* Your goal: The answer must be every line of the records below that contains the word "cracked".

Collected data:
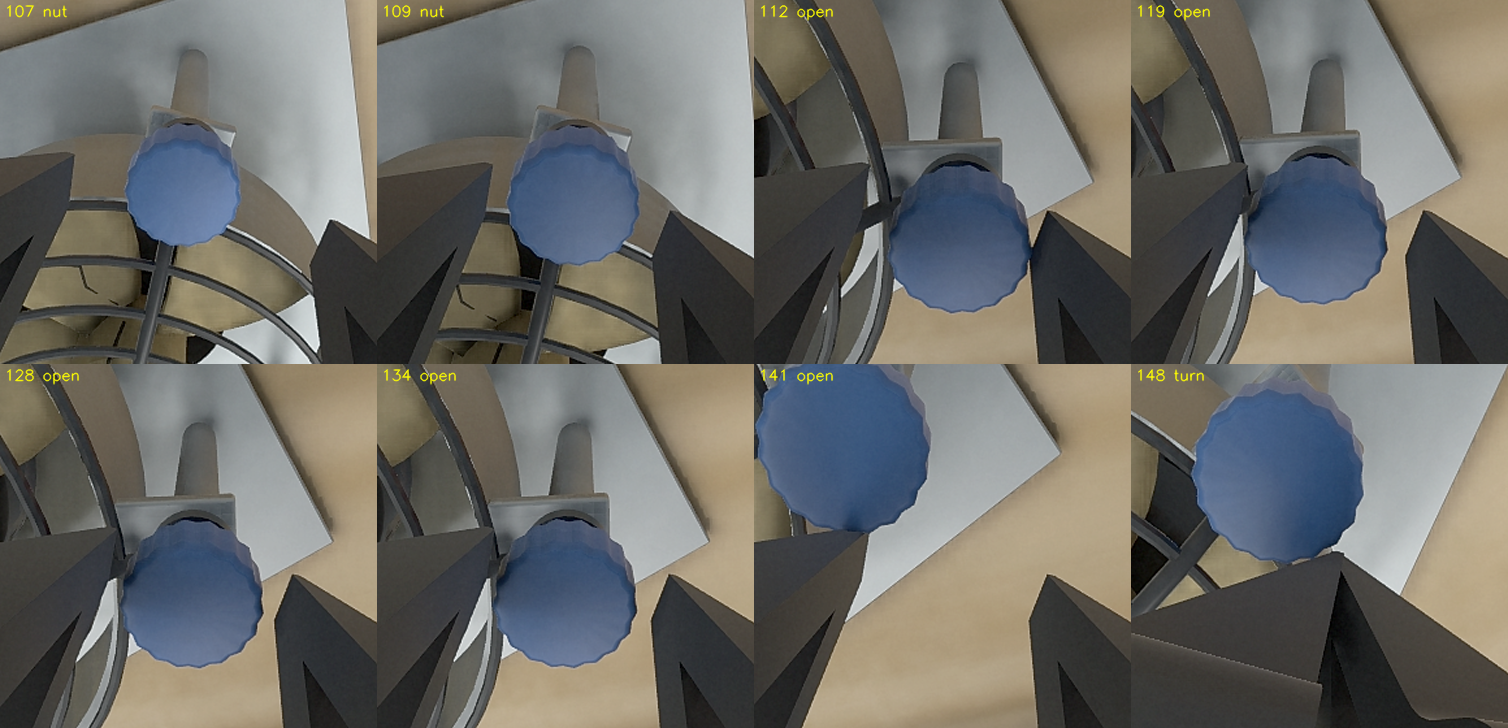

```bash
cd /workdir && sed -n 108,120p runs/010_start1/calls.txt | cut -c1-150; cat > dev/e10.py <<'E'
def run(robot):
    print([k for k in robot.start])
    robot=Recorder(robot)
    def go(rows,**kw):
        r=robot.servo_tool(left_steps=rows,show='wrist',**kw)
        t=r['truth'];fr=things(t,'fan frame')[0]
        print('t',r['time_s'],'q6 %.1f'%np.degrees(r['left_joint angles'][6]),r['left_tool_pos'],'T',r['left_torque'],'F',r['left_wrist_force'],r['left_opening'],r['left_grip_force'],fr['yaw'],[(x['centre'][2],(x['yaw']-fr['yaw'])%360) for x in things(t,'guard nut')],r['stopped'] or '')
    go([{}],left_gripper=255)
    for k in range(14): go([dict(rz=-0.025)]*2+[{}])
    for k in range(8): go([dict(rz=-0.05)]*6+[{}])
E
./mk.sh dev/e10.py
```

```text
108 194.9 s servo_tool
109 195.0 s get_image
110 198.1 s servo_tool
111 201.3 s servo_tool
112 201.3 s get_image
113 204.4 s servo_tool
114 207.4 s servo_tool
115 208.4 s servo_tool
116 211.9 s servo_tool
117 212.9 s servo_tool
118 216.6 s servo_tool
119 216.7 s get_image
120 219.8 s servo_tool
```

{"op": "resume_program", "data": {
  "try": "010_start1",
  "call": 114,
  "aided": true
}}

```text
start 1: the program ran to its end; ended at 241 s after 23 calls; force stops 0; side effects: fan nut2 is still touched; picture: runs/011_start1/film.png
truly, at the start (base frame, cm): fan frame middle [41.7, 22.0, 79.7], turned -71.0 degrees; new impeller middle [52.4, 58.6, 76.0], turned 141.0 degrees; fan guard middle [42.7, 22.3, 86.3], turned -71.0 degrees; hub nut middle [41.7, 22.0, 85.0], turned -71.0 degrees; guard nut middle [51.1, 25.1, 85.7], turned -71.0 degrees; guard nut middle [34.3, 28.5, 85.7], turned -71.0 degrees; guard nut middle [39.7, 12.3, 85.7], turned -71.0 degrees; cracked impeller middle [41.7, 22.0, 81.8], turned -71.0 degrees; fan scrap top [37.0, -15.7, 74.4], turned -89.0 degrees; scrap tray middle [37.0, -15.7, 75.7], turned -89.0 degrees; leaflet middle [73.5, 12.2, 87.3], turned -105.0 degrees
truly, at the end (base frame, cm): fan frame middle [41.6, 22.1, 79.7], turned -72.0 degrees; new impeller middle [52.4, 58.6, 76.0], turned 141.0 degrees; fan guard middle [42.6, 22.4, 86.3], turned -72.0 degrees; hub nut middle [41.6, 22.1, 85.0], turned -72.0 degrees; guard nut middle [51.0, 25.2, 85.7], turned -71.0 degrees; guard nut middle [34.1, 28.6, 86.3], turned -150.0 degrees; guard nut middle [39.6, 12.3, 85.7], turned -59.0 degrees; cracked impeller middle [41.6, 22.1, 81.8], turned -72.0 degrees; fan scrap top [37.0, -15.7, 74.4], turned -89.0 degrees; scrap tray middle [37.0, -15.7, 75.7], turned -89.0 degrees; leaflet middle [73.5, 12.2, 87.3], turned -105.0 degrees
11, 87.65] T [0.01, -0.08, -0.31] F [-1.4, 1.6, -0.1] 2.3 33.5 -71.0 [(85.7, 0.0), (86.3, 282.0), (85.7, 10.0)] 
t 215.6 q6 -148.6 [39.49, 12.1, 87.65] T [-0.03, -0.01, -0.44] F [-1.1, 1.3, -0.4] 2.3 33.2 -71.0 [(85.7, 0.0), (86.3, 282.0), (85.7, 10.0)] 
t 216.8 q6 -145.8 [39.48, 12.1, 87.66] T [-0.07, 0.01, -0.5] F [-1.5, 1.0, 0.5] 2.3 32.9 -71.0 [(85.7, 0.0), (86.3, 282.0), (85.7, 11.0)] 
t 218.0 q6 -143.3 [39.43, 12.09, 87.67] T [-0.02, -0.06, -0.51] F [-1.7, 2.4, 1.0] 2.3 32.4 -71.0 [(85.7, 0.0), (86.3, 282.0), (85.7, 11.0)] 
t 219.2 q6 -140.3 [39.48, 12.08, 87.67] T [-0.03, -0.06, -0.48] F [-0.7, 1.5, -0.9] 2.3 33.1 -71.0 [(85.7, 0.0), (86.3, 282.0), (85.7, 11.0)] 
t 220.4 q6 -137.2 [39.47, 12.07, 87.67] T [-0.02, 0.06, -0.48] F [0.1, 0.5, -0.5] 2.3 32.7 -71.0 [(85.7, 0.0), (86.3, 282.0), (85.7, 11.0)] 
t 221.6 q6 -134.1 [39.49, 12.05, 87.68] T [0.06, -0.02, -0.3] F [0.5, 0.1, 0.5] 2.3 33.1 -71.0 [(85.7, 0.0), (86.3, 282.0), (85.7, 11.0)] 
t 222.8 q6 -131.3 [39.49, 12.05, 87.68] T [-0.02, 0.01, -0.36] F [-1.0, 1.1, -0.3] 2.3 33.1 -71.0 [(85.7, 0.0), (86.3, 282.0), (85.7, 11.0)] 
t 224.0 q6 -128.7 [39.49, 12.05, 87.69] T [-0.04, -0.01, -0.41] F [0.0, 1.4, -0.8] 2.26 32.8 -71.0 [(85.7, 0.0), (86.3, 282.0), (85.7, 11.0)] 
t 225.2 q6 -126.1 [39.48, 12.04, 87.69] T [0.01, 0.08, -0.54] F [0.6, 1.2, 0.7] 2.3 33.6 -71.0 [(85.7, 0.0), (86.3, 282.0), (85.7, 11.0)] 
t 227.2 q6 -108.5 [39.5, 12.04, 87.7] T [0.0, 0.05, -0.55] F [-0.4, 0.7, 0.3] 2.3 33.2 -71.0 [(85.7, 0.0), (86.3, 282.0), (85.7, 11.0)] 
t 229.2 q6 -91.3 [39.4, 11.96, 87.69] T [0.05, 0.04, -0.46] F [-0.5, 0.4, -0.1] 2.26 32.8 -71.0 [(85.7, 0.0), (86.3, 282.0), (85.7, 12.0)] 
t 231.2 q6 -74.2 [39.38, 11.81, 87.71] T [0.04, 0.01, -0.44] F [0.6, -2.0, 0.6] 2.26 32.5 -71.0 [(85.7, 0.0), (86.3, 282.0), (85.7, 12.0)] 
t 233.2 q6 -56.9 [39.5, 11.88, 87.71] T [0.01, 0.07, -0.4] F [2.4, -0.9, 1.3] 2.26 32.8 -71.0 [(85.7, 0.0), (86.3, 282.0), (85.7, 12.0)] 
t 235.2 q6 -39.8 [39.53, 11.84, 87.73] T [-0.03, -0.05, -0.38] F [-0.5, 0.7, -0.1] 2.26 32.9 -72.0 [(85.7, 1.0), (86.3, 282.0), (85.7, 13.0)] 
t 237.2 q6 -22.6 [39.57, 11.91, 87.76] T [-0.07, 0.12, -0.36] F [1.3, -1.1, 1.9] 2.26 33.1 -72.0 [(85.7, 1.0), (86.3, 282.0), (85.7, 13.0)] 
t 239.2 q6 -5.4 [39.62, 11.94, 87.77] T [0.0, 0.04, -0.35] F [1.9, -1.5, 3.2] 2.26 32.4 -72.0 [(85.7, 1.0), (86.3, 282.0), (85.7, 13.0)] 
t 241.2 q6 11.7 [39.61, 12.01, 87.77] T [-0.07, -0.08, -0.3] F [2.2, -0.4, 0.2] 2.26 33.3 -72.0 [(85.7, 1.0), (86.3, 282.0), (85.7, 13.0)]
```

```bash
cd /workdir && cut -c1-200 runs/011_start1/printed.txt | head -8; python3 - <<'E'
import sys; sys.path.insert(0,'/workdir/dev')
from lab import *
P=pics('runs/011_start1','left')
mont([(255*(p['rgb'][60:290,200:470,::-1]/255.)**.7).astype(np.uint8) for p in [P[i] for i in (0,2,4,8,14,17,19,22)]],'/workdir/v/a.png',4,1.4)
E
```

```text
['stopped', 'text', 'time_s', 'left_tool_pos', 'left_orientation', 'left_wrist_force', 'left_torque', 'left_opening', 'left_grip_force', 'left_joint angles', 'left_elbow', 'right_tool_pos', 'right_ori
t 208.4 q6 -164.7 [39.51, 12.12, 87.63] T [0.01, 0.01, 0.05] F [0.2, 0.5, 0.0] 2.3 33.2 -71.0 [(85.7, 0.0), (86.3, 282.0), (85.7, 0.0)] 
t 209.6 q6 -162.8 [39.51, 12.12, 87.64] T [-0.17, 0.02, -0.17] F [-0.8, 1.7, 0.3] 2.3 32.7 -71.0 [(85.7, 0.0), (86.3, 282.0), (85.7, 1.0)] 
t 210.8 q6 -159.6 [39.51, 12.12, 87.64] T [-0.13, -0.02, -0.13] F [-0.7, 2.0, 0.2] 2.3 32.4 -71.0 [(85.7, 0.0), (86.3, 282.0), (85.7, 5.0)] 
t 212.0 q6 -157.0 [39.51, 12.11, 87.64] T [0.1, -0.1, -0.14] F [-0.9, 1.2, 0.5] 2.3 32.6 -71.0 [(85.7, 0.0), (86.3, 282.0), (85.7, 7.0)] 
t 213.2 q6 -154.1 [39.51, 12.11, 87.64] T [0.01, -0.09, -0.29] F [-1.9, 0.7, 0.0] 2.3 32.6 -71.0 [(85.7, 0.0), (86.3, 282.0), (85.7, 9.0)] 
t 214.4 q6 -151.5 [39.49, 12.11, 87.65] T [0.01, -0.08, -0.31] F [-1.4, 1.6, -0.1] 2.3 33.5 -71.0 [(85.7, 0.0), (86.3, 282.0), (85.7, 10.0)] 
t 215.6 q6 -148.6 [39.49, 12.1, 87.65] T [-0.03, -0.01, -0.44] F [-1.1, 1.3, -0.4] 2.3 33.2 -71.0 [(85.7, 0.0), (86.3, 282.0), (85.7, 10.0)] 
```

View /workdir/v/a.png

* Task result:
truly, at the start (base frame, cm): fan frame middle [41.7, 22.0, 79.7], turned -71.0 degrees; new impeller middle [52.4, 58.6, 76.0], turned 141.0 degrees; fan guard middle [42.7, 22.3, 86.3], turned -71.0 degrees; hub nut middle [41.7, 22.0, 85.0], turned -71.0 degrees; guard nut middle [51.1, 25.1, 85.7], turned -71.0 degrees; guard nut middle [34.3, 28.5, 85.7], turned -71.0 degrees; guard nut middle [39.7, 12.3, 85.7], turned -71.0 degrees; cracked impeller middle [41.7, 22.0, 81.8], turned -71.0 degrees; fan scrap top [37.0, -15.7, 74.4], turned -89.0 degrees; scrap tray middle [37.0, -15.7, 75.7], turned -89.0 degrees; leaflet middle [73.5, 12.2, 87.3], turned -105.0 degrees
truly, at the end (base frame, cm): fan frame middle [41.6, 22.1, 79.7], turned -72.0 degrees; new impeller middle [52.4, 58.6, 76.0], turned 141.0 degrees; fan guard middle [42.6, 22.4, 86.3], turned -72.0 degrees; hub nut middle [41.6, 22.1, 85.0], turned -72.0 degrees; guard nut middle [51.0, 25.2, 85.7], turned -71.0 degrees; guard nut middle [34.1, 28.6, 86.3], turned -150.0 degrees; guard nut middle [39.6, 12.3, 85.7], turned -59.0 degrees; cracked impeller middle [41.6, 22.1, 81.8], turned -72.0 degrees; fan scrap top [37.0, -15.7, 74.4], turned -89.0 degrees; scrap tray middle [37.0, -15.7, 75.7], turned -89.0 degrees; leaflet middle [73.5, 12.2, 87.3], turned -105.0 degrees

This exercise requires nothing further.